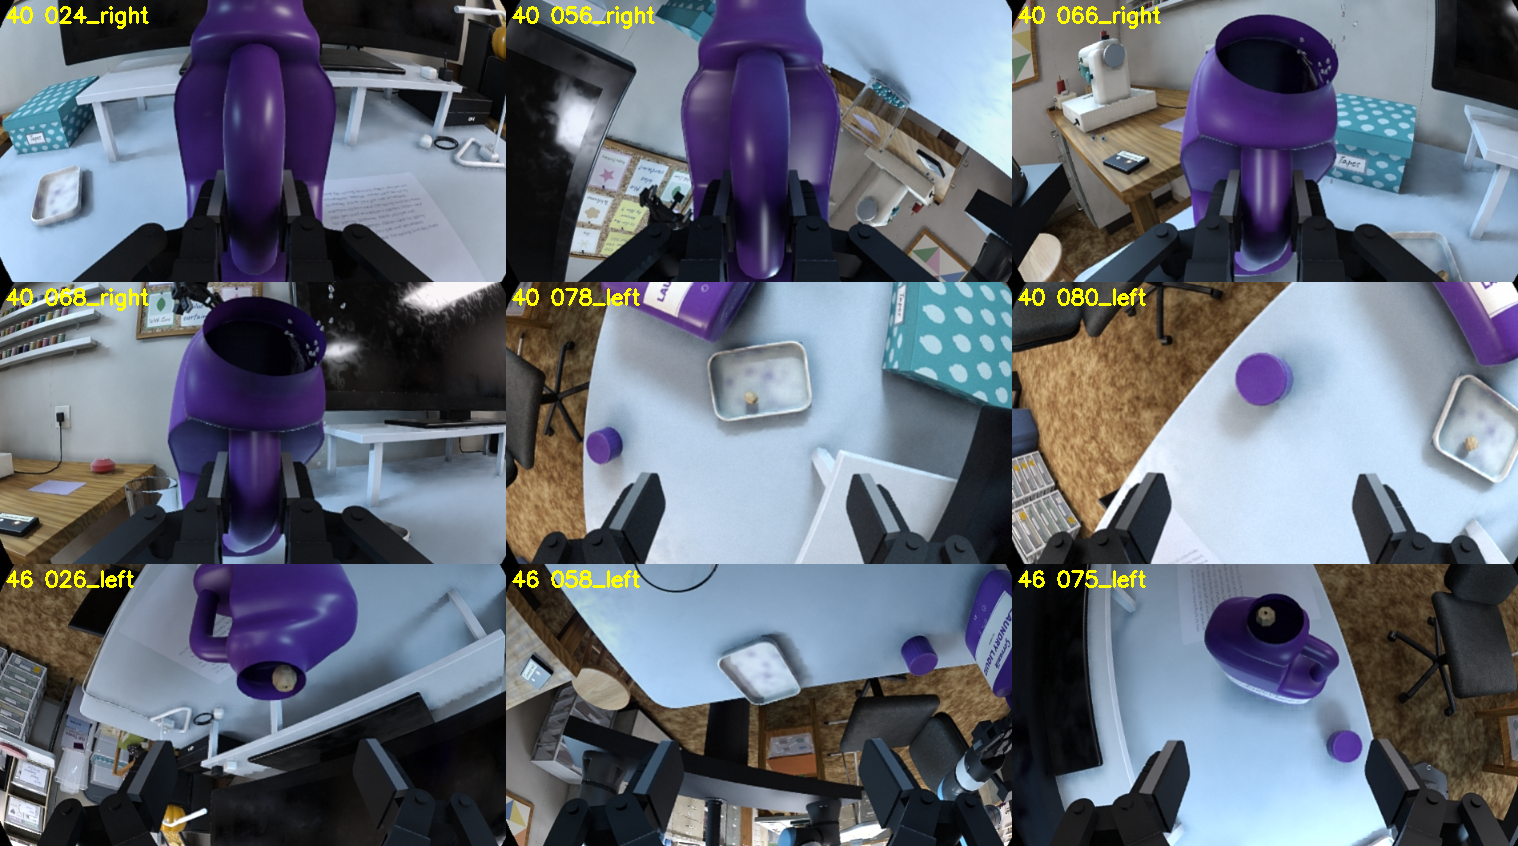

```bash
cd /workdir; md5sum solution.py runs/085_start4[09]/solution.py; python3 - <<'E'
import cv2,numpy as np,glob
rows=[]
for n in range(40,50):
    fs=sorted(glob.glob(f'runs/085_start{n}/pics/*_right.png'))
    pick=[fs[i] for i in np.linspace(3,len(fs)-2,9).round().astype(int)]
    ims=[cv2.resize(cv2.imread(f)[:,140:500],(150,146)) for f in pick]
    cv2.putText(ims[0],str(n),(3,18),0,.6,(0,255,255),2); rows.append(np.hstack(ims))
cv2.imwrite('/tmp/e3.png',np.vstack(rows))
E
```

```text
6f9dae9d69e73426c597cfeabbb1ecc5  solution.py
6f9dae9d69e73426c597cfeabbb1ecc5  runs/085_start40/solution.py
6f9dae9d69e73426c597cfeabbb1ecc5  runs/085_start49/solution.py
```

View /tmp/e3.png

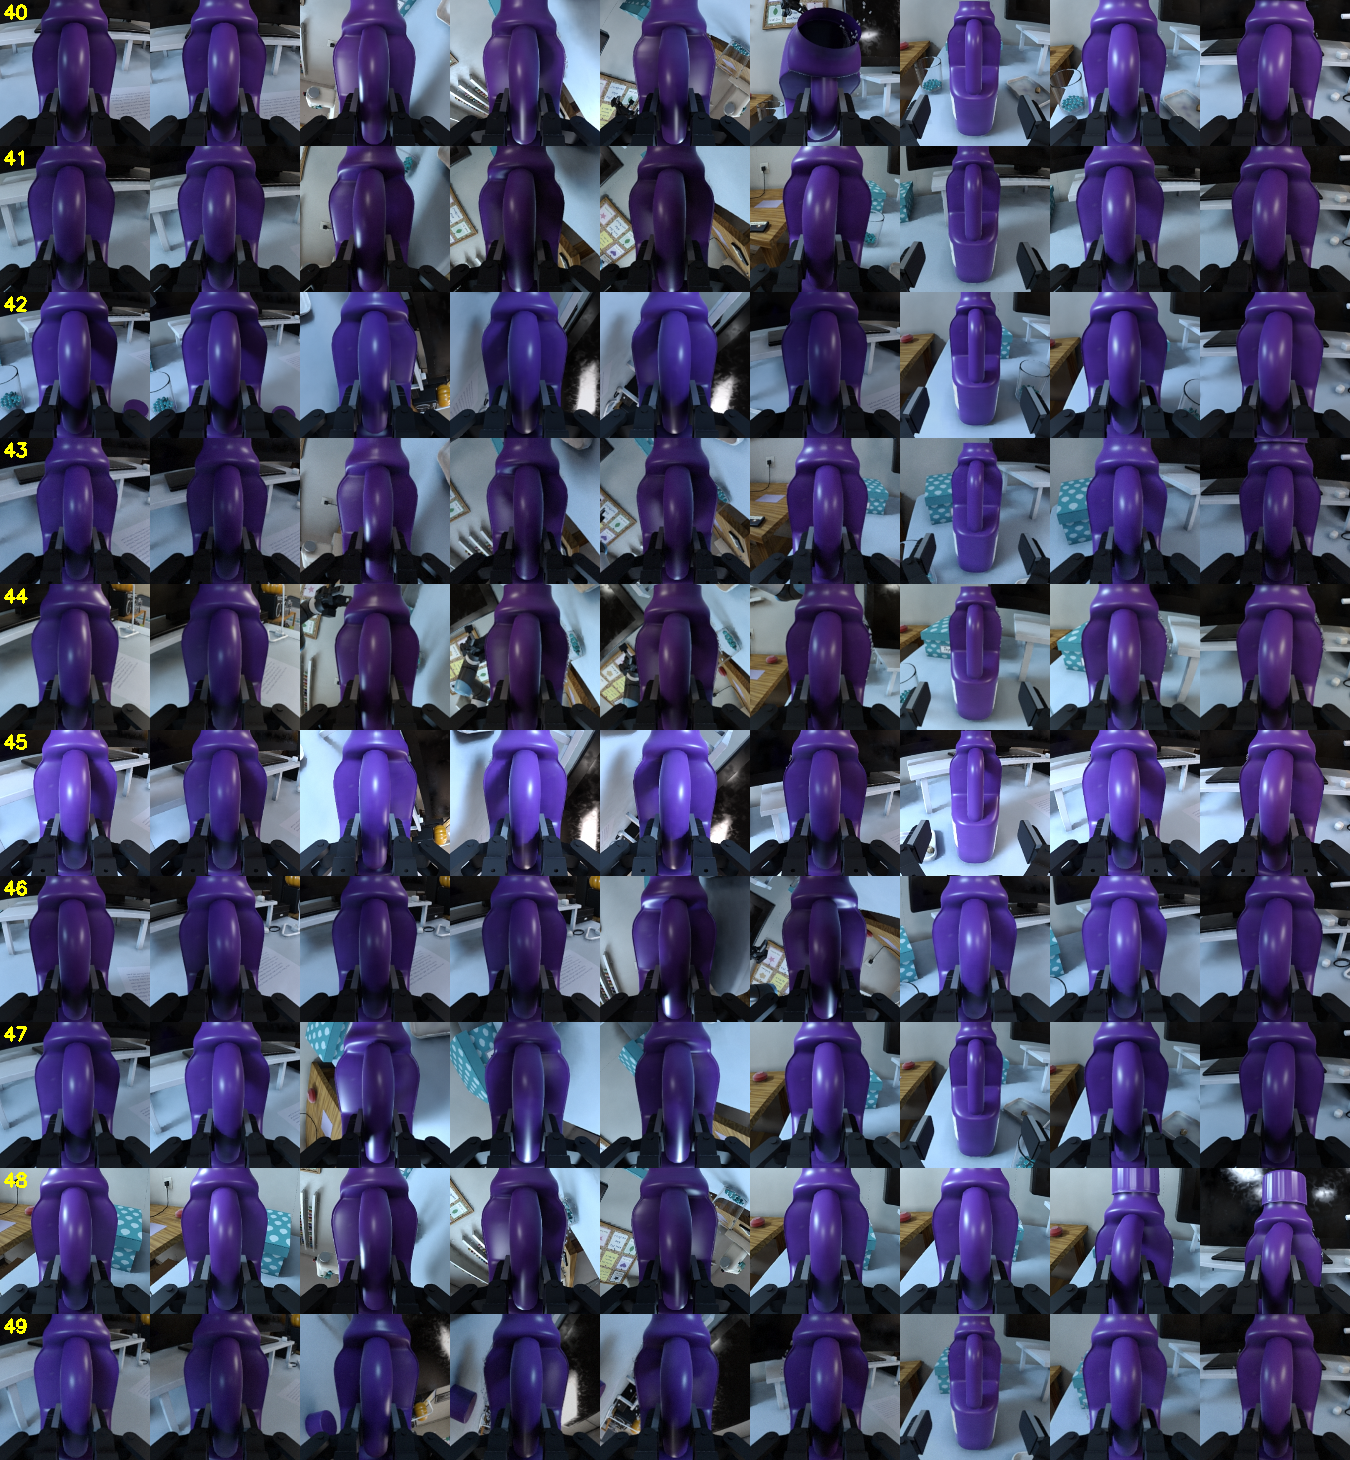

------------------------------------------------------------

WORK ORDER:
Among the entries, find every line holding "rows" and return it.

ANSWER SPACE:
rows=[]
    cv2.putText(ims[0],str(n),(3,18),0,.6,(0,255,255),2); rows.append(np.hstack(ims))
cv2.imwrite('/tmp/e3.png',np.vstack(rows))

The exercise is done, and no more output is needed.